Vaz had turned back to the wheelchair he was disassembling before she was ready to continue. Finally, she said, “And why not a wormhole to another star?”

  Vaz stopped with a screw partially undone, evidently to think since about ten seconds passed. He said, “I thought about it, but the Venus-Earth experiment confirmed the hypothesis and matched my calculations, so it didn’t seem necessary.
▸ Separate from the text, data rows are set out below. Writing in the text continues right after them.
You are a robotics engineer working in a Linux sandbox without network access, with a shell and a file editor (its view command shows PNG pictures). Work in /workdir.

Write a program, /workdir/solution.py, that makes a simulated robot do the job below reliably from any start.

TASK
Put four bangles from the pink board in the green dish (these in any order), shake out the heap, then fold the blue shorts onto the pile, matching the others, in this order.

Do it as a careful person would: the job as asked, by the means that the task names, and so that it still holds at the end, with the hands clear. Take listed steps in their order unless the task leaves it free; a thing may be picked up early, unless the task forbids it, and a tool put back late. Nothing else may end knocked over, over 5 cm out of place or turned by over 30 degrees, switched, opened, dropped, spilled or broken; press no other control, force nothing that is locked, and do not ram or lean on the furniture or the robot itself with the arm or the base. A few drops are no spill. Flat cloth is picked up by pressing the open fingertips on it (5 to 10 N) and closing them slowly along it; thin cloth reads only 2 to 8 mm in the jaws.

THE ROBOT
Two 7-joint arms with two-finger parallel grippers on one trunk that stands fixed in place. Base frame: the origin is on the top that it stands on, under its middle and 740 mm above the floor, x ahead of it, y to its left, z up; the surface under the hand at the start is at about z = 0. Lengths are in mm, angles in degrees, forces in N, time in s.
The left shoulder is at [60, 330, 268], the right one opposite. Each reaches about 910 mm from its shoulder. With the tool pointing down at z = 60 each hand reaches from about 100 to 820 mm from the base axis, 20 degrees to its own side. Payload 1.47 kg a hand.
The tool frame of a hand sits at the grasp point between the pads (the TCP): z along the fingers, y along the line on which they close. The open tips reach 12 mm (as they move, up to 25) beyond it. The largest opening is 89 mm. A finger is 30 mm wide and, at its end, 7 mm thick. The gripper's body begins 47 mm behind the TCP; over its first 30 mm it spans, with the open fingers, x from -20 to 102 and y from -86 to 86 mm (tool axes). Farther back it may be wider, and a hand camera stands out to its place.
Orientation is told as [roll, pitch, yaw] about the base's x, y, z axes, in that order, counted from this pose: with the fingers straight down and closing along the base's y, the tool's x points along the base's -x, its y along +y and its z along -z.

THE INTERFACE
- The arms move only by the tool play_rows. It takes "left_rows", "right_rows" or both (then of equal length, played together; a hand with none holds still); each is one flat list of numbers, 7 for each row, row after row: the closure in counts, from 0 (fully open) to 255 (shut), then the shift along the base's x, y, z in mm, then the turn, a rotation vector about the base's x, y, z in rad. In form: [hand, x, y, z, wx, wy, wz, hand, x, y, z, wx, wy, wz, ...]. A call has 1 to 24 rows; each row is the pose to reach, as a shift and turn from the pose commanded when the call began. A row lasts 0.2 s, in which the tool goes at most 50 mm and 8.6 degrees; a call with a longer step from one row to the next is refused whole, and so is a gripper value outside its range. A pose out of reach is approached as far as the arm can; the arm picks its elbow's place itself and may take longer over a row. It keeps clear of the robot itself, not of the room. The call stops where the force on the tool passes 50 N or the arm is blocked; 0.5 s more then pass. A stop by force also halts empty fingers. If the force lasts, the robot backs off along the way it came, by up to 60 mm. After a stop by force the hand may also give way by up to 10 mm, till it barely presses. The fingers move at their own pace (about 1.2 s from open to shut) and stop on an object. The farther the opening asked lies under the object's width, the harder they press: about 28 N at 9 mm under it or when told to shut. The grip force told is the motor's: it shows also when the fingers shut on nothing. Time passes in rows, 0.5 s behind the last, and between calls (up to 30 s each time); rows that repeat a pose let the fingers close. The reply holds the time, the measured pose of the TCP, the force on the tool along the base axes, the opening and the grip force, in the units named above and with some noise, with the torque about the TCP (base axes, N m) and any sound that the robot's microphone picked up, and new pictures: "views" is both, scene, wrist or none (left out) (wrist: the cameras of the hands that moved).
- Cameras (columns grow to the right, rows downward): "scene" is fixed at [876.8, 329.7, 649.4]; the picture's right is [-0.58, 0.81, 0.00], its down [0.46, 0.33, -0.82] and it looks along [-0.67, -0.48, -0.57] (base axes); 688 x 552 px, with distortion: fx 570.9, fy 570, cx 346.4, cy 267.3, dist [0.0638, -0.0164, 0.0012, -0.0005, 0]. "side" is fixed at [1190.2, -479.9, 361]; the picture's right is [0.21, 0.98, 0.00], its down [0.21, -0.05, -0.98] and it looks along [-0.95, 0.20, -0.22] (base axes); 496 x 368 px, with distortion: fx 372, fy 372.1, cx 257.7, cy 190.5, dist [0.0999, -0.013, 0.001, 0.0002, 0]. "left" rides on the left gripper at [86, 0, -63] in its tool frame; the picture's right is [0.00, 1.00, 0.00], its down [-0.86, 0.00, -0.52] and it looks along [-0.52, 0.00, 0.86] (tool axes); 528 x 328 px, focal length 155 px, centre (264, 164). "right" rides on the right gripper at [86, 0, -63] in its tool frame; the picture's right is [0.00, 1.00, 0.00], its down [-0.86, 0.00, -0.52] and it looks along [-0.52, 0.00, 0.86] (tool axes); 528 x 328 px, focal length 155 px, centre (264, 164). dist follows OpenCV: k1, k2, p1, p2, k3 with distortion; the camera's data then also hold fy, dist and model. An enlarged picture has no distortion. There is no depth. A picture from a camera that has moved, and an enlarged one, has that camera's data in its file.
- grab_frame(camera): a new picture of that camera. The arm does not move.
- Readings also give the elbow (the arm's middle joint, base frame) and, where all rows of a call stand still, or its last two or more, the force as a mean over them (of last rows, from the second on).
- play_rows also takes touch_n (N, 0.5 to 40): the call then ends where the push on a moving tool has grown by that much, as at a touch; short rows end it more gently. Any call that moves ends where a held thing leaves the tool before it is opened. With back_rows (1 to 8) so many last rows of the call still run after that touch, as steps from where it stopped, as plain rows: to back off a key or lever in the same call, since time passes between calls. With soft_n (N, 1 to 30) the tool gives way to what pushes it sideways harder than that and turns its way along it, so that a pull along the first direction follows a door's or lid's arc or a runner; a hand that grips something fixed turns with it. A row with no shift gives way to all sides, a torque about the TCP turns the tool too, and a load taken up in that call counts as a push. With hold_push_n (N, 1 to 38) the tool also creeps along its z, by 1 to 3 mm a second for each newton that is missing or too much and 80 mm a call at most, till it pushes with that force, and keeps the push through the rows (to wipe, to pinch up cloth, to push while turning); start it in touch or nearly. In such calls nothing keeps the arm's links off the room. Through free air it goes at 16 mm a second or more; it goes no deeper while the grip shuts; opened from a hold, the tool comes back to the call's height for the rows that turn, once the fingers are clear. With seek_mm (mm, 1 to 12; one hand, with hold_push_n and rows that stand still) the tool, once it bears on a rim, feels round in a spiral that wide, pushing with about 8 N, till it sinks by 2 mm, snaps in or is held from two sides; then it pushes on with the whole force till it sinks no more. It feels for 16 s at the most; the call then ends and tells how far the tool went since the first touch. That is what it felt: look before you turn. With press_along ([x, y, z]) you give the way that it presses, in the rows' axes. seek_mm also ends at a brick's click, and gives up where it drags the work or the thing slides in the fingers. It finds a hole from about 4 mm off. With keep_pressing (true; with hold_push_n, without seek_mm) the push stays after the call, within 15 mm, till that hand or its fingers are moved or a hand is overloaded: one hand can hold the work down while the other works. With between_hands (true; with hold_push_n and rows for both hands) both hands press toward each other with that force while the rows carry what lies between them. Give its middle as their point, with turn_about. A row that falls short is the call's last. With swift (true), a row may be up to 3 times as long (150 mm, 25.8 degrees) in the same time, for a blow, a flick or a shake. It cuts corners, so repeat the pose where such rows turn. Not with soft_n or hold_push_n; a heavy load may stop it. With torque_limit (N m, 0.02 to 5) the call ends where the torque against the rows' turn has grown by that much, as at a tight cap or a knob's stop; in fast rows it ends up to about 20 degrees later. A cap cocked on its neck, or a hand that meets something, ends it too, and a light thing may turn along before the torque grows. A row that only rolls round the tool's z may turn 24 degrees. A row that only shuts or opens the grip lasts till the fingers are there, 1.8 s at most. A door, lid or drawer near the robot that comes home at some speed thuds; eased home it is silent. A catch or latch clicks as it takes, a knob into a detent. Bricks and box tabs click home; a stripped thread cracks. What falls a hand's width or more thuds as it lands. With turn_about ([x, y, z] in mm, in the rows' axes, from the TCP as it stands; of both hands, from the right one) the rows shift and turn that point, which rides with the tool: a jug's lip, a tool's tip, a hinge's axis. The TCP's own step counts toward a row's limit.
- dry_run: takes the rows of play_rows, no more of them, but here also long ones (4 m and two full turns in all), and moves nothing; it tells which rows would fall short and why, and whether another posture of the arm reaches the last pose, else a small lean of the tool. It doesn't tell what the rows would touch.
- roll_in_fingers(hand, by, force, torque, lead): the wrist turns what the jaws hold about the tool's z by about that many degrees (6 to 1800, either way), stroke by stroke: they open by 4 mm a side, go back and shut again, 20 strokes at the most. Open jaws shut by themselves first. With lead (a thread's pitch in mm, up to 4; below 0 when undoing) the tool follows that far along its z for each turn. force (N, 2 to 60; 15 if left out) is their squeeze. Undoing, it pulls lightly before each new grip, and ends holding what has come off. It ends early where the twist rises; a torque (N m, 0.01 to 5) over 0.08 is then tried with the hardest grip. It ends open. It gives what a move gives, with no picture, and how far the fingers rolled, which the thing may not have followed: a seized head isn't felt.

Also, because interstellar distances are huge, I’d have had to send the saucer very close to the sun to decrease the energy requirement. That would have required extensive modifications so the saucer could tolerate the heat.” He shrugged, “Essentially, I’d have had to build a new saucer with a much larger fusion plant and big mirrors to reflect away the incoming radiant energy.”

  “But Dad,” Tiona said plaintively, “you’d have opened a portal to another star!”

  He shrugged again, “I know. But once I’d proven it could be done, there didn’t really seem to be much point in actually doing it.”

  Holy Mother! Tiona thought, staggered by the implications. Not just the implications of a star portal, but what her father’s answer said about him and what he thought was important. “Let me think…” she trailed off, trying to come to grips with what it all meant.

  “Is it okay if I keep working on the wheelchair?” Vaz asked curiously.

  Tiona waved weakly, trying to hold distractions at bay, “Sure…”

  Vaz turned back to the wheelchair.

  Several minutes had passed before Tiona turned to her father feeling like her head had just broken the surface of the water. “Dad?”

  He stiffened momentarily, like he did sometimes when he was interrupted in the middle of something. Then he set the wheelchair back down from its tilted position and turned to her. “Yes?” he said, his eyes rising slightly, but not all the way to her face.

  “I should tell you more about these aliens, because I think you may be able to help in… understanding and dealing with them.”